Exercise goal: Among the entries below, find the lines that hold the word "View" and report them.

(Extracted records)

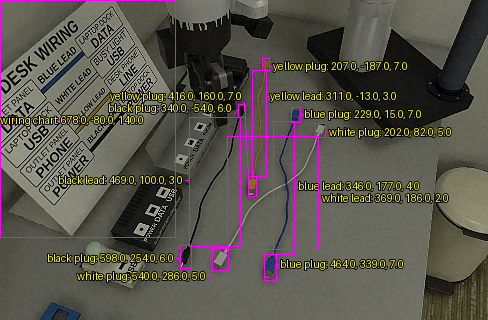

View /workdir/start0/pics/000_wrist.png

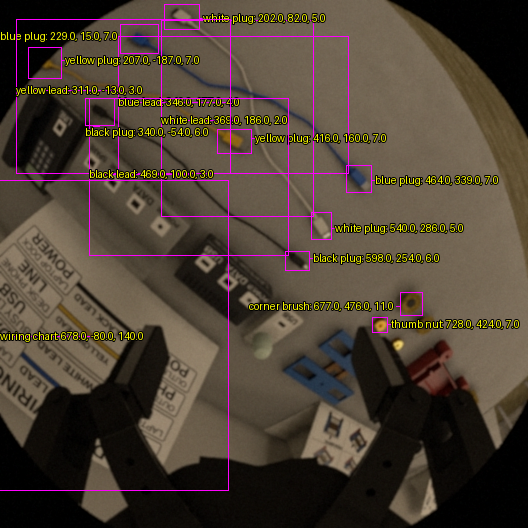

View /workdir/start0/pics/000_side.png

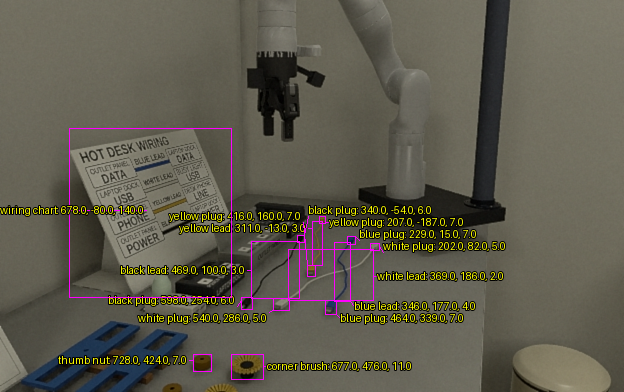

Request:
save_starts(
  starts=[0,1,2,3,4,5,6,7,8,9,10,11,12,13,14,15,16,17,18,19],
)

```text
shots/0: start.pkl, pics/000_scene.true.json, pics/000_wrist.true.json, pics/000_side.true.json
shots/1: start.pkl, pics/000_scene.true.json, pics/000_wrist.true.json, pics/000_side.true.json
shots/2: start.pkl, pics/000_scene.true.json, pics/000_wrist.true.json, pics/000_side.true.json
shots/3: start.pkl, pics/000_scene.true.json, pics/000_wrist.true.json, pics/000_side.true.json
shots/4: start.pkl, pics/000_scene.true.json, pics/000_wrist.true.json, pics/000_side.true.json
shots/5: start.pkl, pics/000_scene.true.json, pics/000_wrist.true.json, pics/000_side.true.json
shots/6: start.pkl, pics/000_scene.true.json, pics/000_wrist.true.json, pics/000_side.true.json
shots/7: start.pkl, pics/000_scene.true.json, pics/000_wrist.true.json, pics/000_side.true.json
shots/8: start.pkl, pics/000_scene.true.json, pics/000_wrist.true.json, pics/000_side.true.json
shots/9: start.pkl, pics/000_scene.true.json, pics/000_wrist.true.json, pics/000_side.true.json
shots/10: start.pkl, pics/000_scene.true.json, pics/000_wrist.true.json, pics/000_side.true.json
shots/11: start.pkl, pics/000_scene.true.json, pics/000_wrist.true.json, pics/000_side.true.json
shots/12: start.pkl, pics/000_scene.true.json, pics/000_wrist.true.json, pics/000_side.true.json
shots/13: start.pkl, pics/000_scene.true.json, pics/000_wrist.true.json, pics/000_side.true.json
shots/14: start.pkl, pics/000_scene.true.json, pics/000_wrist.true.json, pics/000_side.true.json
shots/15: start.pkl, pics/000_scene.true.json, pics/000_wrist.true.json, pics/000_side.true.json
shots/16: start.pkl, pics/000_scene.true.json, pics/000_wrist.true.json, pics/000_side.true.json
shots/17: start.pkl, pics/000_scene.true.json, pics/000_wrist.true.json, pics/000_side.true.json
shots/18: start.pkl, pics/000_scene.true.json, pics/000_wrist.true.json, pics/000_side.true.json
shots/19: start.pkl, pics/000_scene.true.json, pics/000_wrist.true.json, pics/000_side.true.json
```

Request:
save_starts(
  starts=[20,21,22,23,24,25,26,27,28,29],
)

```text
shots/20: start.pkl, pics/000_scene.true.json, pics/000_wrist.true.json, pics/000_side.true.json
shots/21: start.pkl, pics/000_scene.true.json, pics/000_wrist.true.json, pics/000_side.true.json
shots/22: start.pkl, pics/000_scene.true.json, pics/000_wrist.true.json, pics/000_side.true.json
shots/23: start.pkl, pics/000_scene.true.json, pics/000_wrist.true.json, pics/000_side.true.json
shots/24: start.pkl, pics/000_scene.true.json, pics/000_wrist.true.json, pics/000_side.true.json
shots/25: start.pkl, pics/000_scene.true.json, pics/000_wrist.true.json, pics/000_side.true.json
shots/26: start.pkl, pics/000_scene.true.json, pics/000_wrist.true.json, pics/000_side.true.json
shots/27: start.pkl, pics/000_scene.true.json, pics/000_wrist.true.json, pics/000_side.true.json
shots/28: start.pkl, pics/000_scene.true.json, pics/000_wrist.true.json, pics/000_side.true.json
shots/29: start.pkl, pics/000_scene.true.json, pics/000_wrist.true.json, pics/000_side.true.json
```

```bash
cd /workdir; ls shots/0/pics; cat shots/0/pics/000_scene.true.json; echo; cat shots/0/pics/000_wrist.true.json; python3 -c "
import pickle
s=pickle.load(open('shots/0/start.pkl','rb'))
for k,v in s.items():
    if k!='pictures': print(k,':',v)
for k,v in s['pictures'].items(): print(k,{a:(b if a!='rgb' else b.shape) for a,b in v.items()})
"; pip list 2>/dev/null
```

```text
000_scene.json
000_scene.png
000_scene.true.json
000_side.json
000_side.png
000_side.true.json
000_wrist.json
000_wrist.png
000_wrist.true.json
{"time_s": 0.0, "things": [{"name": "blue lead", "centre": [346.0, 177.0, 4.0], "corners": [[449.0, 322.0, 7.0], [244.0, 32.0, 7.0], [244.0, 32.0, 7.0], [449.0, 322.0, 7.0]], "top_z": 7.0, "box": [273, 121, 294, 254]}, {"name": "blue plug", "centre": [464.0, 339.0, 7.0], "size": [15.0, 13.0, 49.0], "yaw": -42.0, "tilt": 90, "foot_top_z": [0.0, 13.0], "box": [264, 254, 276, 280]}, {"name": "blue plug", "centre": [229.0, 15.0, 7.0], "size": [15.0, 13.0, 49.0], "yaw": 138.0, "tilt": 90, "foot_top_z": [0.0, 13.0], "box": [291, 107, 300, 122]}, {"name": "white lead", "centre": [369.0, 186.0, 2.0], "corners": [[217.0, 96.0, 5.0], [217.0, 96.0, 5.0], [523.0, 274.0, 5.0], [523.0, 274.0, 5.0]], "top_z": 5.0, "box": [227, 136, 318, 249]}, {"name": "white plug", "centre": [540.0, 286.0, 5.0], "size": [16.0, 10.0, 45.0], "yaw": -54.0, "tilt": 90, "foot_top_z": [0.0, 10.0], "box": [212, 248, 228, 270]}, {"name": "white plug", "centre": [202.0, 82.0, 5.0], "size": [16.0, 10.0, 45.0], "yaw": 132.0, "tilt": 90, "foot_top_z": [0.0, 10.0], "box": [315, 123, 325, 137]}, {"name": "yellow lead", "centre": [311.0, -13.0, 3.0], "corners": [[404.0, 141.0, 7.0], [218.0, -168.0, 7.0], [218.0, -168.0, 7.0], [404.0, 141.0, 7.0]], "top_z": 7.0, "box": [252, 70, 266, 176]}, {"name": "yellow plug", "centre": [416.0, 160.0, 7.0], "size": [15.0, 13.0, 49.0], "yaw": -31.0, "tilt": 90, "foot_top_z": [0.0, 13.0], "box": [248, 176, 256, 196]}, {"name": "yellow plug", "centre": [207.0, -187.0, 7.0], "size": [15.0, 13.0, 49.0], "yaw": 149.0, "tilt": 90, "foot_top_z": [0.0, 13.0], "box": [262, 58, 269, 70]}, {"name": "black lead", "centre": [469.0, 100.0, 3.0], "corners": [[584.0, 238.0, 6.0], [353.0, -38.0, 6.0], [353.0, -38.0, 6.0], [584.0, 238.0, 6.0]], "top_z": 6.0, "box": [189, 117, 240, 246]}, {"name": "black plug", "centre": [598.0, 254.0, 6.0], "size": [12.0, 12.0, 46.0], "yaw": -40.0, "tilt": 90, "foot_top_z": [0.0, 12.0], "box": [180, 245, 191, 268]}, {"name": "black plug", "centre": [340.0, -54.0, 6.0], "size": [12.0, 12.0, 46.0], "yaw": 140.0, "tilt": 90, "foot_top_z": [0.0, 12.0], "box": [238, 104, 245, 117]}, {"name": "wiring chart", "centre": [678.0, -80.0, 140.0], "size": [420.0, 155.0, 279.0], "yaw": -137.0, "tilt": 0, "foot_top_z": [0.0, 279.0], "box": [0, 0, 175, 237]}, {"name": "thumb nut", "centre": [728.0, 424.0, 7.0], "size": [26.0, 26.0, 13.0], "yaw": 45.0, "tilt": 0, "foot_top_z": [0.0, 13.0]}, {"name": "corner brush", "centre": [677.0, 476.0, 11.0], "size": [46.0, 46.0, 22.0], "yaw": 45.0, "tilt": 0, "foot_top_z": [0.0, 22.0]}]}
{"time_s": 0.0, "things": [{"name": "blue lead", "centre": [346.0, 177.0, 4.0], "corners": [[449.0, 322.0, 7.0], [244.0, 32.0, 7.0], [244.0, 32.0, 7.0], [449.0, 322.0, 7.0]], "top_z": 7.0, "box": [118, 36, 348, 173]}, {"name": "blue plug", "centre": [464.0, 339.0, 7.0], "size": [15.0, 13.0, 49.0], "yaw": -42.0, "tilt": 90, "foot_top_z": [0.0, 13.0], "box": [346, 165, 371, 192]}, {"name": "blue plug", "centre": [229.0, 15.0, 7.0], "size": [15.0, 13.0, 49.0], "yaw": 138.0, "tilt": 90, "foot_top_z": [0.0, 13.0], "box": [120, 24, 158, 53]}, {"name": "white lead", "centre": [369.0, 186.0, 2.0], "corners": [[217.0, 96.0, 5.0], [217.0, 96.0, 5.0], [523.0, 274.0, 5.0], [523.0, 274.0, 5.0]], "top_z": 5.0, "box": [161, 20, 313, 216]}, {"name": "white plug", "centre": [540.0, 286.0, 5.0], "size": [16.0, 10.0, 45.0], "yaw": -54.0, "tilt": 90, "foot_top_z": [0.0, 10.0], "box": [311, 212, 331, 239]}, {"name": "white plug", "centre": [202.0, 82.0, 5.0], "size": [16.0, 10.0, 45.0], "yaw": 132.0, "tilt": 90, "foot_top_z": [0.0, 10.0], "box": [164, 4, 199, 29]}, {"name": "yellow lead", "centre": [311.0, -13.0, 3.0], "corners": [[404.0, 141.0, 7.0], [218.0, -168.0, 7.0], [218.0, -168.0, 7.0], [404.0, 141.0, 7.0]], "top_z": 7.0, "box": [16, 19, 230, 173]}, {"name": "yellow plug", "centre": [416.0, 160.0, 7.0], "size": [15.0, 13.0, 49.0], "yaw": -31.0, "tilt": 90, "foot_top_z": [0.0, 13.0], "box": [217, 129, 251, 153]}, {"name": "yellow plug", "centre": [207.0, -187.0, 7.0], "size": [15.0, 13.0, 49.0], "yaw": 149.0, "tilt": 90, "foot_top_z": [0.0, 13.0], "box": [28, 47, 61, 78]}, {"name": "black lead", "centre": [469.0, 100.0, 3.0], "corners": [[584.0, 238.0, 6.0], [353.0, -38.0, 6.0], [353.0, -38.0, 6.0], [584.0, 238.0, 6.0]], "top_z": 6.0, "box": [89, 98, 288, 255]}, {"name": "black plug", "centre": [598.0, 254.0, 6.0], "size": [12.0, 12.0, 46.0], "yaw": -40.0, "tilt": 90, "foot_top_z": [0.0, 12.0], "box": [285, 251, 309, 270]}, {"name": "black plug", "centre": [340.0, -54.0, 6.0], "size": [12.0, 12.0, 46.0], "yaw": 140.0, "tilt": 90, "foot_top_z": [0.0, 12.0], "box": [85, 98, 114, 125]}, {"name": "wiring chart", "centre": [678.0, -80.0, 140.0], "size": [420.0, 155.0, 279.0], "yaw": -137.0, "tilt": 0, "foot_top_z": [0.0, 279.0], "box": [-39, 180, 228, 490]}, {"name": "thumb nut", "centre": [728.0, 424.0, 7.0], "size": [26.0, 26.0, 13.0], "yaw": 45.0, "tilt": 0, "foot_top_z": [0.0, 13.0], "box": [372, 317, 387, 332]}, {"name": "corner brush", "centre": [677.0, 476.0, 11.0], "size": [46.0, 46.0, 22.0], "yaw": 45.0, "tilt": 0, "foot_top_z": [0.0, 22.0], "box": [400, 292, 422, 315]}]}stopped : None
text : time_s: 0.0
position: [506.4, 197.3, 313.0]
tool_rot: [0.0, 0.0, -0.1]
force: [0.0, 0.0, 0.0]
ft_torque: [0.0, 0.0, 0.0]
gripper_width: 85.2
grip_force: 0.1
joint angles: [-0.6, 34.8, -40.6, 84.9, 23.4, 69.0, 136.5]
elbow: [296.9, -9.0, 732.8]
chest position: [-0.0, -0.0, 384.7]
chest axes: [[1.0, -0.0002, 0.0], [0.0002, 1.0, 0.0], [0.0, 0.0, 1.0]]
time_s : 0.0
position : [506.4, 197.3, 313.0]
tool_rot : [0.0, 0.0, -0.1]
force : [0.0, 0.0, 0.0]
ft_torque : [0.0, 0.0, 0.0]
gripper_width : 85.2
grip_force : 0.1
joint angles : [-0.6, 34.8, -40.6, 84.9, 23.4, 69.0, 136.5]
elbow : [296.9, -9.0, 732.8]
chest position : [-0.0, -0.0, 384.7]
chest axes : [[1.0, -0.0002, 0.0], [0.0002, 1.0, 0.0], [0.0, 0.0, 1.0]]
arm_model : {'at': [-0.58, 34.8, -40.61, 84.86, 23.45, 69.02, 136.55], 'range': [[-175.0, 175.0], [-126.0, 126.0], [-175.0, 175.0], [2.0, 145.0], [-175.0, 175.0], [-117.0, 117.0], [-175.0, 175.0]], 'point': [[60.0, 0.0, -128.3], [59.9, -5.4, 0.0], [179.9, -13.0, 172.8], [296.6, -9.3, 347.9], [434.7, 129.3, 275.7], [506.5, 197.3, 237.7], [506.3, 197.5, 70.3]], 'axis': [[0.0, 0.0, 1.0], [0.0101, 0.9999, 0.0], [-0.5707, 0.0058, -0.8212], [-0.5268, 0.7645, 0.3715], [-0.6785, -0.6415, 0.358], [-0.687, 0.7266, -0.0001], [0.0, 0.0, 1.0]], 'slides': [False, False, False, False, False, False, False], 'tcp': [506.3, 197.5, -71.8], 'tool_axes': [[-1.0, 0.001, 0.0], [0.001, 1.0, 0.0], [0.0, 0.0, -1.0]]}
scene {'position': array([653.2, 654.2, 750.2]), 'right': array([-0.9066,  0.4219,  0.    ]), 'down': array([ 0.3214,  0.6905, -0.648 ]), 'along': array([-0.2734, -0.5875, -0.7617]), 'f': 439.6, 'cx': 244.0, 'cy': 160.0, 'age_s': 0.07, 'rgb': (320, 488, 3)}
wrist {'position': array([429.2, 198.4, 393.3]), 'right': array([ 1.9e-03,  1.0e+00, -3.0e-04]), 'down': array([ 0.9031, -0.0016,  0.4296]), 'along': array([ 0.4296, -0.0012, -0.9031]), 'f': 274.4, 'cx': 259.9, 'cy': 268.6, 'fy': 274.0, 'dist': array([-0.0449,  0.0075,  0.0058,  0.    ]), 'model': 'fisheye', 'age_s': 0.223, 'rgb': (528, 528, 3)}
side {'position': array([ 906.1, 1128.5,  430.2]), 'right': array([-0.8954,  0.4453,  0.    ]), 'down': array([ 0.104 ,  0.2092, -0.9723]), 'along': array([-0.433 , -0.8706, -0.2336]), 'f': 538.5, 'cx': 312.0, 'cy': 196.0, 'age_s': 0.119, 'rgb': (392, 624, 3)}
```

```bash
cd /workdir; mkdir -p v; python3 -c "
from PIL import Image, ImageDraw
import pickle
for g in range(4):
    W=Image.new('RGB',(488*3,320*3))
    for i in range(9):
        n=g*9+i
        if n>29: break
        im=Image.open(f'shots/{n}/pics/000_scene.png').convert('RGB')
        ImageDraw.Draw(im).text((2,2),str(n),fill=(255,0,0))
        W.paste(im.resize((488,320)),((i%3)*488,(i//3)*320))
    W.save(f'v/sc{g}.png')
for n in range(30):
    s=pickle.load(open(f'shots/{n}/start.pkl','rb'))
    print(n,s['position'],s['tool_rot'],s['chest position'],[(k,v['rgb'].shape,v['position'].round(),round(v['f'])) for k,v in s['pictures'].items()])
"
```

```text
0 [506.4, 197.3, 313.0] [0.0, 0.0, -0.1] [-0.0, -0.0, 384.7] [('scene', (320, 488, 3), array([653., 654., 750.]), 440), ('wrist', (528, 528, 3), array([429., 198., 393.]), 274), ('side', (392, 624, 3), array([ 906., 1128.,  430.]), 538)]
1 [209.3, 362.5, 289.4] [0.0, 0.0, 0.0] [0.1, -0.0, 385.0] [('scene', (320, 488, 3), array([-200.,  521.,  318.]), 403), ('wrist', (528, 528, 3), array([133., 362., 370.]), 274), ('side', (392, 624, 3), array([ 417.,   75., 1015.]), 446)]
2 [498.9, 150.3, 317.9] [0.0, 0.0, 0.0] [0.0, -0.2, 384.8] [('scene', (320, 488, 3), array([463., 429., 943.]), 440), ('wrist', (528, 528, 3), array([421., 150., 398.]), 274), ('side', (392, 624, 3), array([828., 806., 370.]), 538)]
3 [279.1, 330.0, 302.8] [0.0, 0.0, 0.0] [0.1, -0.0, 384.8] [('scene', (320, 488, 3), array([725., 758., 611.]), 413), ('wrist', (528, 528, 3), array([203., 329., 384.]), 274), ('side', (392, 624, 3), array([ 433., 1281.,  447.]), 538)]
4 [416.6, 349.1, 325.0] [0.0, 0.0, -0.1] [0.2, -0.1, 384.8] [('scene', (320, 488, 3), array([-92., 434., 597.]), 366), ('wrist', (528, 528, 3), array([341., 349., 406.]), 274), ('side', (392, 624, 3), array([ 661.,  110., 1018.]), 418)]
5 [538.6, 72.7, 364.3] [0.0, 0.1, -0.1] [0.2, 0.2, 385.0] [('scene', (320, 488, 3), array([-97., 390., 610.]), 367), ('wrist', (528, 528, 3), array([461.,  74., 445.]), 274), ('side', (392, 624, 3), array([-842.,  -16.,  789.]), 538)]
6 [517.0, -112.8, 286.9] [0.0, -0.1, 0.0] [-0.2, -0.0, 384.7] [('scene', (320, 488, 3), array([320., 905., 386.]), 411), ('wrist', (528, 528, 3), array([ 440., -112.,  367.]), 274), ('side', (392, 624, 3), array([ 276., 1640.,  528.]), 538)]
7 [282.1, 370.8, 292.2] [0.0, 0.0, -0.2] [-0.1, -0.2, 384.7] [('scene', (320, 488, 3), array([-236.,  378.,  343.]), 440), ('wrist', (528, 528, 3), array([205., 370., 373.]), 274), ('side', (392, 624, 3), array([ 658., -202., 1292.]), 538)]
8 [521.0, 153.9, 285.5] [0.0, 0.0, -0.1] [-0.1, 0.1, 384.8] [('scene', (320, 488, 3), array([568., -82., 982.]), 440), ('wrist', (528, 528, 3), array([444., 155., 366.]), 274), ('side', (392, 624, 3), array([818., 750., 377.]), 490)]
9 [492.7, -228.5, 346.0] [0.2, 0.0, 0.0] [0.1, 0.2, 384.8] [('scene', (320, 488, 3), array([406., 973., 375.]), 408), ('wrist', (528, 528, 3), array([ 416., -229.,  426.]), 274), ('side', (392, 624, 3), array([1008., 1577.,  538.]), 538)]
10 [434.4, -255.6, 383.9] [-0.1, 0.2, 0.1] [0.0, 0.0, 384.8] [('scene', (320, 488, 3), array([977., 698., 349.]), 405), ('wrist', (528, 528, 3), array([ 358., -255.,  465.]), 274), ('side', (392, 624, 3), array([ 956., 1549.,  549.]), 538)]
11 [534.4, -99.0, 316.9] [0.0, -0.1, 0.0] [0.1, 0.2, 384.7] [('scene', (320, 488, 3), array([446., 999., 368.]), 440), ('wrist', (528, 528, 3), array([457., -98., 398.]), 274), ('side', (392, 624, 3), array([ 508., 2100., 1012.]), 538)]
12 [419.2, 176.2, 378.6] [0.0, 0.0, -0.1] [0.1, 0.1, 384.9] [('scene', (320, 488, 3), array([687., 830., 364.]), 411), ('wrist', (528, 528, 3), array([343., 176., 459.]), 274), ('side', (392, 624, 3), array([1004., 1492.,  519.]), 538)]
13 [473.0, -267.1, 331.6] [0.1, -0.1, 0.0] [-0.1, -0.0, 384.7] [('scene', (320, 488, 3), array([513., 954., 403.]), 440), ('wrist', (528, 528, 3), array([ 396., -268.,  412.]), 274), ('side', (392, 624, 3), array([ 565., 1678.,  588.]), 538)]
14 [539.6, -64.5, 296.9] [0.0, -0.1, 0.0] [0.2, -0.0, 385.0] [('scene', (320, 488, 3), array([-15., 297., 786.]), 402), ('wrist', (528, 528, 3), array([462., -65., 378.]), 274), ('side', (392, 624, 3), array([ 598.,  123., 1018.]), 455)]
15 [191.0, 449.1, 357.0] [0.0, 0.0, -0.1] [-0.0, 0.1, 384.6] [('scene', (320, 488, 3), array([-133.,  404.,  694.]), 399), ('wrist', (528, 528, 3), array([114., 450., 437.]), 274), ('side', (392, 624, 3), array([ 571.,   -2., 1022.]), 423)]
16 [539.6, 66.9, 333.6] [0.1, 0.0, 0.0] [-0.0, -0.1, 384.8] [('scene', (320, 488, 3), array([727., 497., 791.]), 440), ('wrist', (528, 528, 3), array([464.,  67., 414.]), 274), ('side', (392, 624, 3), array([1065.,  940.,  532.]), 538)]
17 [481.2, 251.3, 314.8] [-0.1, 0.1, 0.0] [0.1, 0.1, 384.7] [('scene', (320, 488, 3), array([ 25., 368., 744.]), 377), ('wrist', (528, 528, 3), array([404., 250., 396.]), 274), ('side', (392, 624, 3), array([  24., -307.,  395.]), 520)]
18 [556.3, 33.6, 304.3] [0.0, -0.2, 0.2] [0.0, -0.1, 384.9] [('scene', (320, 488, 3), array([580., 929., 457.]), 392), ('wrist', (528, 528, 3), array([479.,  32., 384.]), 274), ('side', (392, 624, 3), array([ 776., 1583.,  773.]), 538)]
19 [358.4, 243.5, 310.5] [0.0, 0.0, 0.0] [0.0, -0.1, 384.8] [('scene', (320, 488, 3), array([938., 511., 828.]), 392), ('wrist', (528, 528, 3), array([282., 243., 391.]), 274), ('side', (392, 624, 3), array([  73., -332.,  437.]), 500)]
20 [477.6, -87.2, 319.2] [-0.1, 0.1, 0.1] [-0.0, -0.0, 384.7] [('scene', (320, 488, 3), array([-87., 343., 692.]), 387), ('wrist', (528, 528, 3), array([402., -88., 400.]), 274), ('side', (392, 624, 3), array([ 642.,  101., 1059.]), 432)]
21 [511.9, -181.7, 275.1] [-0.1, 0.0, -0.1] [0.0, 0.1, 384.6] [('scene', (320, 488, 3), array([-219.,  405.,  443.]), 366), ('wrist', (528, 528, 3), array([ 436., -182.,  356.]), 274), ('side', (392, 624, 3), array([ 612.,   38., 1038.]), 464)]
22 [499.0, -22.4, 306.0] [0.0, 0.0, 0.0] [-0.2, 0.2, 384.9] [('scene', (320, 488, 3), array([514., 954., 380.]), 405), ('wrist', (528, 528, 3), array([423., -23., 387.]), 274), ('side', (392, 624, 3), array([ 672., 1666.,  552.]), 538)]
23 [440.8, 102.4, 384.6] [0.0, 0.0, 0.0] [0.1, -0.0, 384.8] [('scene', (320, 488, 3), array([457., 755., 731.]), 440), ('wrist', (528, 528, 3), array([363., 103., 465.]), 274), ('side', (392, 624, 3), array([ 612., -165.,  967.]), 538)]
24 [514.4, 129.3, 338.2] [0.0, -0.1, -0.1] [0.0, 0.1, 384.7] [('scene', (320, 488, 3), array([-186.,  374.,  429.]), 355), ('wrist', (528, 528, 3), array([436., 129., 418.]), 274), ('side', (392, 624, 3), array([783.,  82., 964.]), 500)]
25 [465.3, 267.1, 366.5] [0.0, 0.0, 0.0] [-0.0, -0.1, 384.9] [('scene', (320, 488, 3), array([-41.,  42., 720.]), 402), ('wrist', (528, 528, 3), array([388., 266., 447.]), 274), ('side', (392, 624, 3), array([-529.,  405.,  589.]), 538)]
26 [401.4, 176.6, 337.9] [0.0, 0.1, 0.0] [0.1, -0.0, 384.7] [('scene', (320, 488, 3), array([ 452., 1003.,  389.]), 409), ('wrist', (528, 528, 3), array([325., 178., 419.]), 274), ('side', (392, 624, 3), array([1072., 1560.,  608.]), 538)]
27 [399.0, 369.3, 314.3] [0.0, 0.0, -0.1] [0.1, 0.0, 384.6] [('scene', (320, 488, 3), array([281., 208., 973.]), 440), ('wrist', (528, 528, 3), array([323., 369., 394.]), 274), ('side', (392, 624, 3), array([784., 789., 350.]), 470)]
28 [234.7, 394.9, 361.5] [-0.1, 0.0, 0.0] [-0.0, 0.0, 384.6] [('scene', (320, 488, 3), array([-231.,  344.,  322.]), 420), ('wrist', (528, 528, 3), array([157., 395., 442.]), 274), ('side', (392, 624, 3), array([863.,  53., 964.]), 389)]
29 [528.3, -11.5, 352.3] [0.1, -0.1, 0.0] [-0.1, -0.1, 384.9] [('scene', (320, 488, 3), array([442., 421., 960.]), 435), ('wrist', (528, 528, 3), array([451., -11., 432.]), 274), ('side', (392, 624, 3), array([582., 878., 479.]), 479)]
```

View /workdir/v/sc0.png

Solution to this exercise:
View /workdir/start0/pics/000_wrist.png
View /workdir/start0/pics/000_side.png
View /workdir/v/sc0.png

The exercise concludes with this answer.